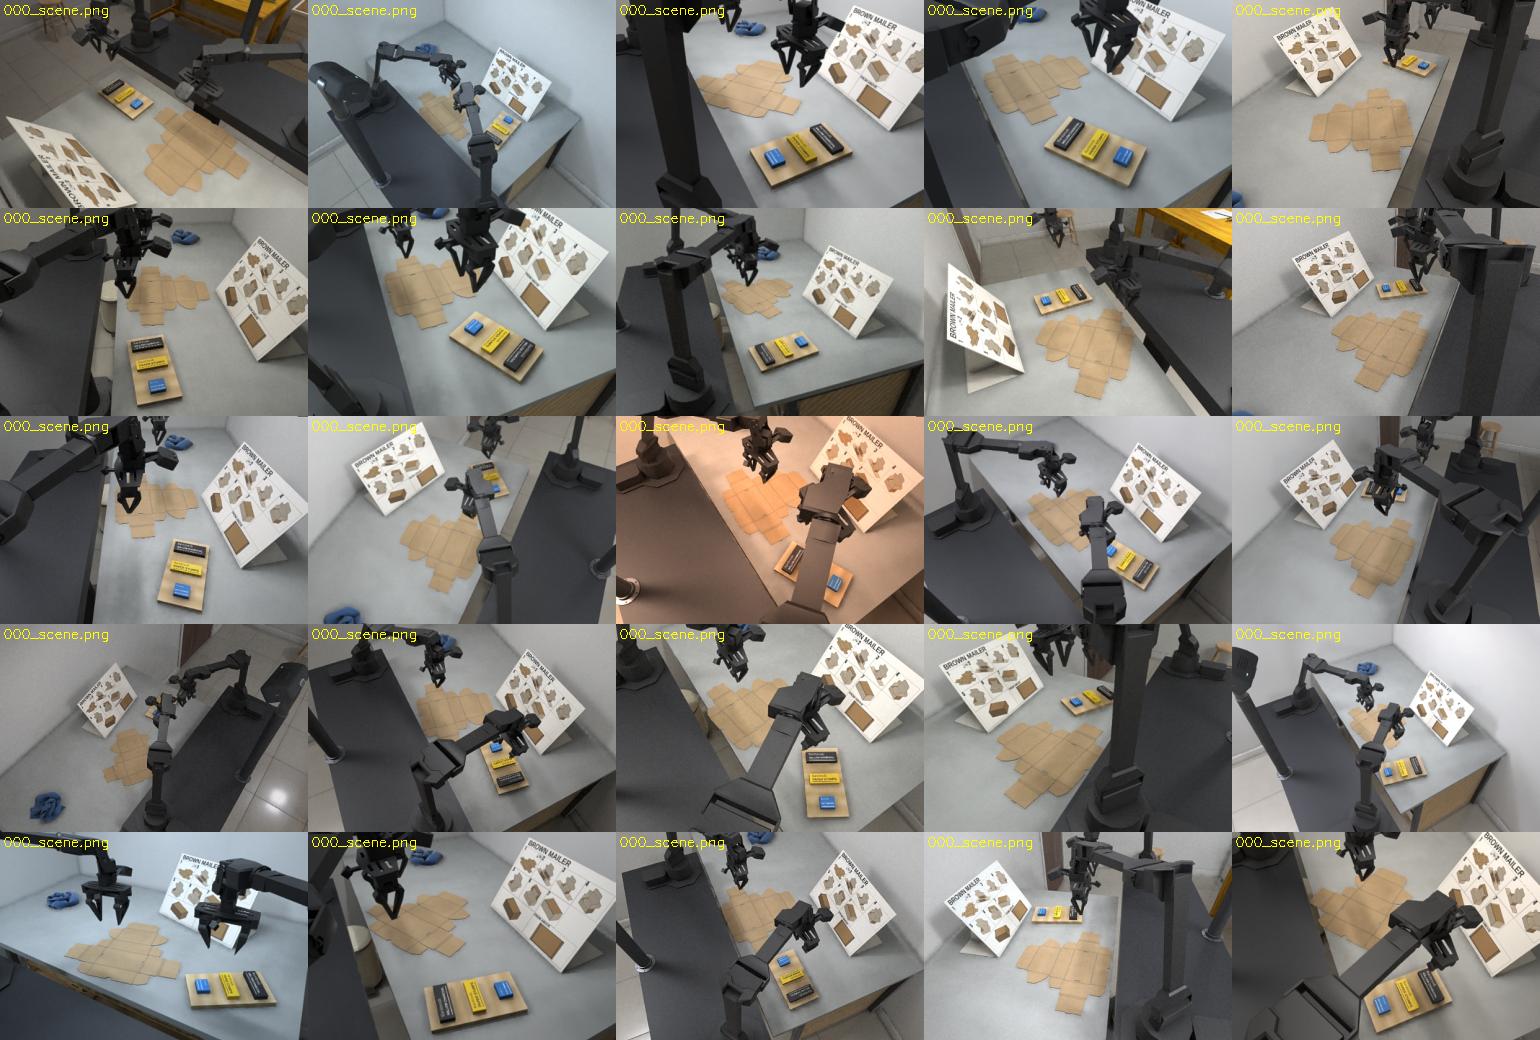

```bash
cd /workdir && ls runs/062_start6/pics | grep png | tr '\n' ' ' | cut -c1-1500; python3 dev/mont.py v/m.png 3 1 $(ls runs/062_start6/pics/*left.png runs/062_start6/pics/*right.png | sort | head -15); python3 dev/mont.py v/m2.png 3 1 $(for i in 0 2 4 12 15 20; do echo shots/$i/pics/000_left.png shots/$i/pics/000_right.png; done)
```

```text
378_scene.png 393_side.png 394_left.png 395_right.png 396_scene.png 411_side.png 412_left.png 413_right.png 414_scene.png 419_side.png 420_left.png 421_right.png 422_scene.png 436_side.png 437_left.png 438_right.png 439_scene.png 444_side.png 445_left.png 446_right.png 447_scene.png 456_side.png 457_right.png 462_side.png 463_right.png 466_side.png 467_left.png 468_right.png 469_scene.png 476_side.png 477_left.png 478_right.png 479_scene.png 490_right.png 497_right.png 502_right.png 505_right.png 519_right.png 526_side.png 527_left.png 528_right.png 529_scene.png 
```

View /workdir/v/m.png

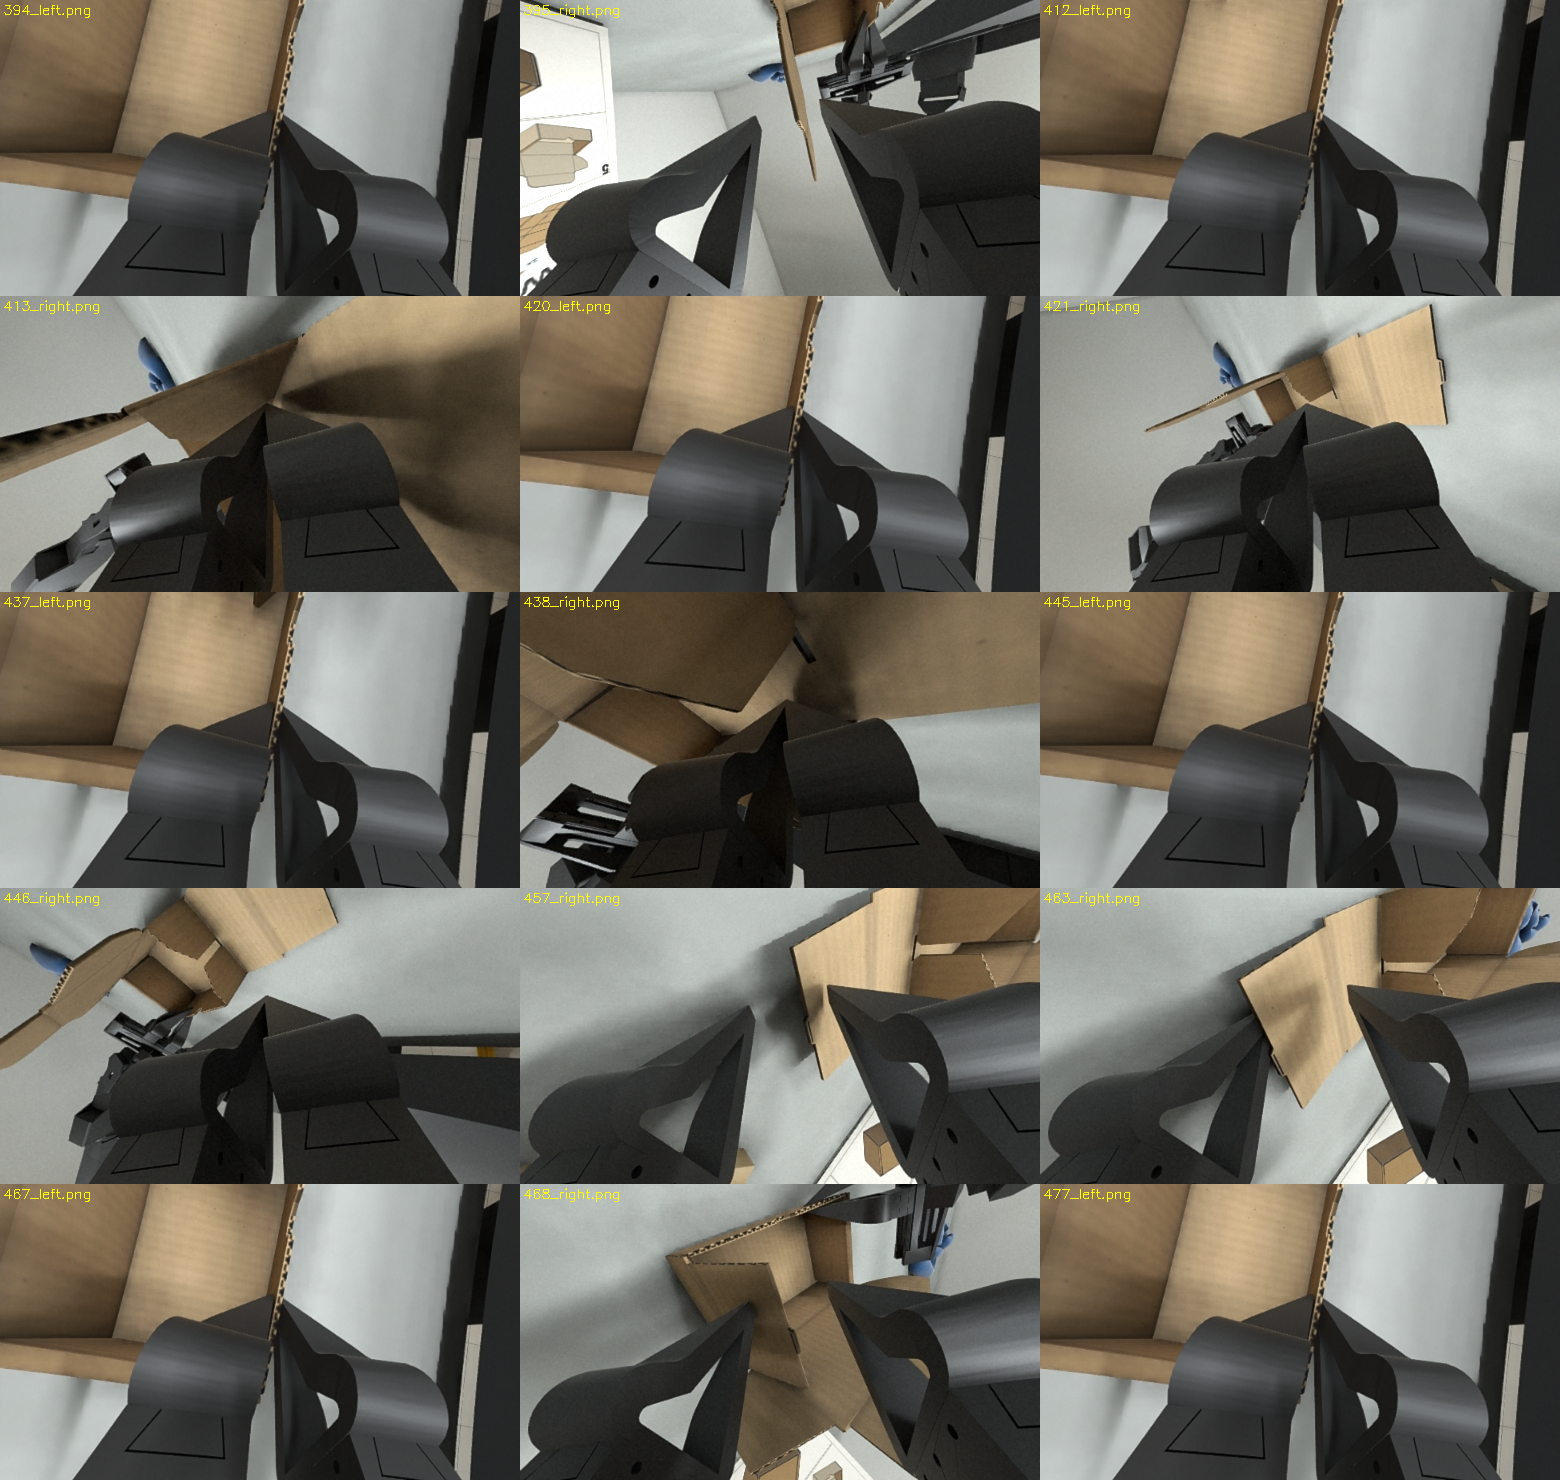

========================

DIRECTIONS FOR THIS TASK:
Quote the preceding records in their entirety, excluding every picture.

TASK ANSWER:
```bash
cd /workdir && ls runs/062_start6/pics | grep png | tr '\n' ' ' | cut -c1-1500; python3 dev/mont.py v/m.png 3 1 $(ls runs/062_start6/pics/*left.png runs/062_start6/pics/*right.png | sort | head -15); python3 dev/mont.py v/m2.png 3 1 $(for i in 0 2 4 12 15 20; do echo shots/$i/pics/000_left.png shots/$i/pics/000_right.png; done)
```

```text
378_scene.png 393_side.png 394_left.png 395_right.png 396_scene.png 411_side.png 412_left.png 413_right.png 414_scene.png 419_side.png 420_left.png 421_right.png 422_scene.png 436_side.png 437_left.png 438_right.png 439_scene.png 444_side.png 445_left.png 446_right.png 447_scene.png 456_side.png 457_right.png 462_side.png 463_right.png 466_side.png 467_left.png 468_right.png 469_scene.png 476_side.png 477_left.png 478_right.png 479_scene.png 490_right.png 497_right.png 502_right.png 505_right.png 519_right.png 526_side.png 527_left.png 528_right.png 529_scene.png 
```

View /workdir/v/m.png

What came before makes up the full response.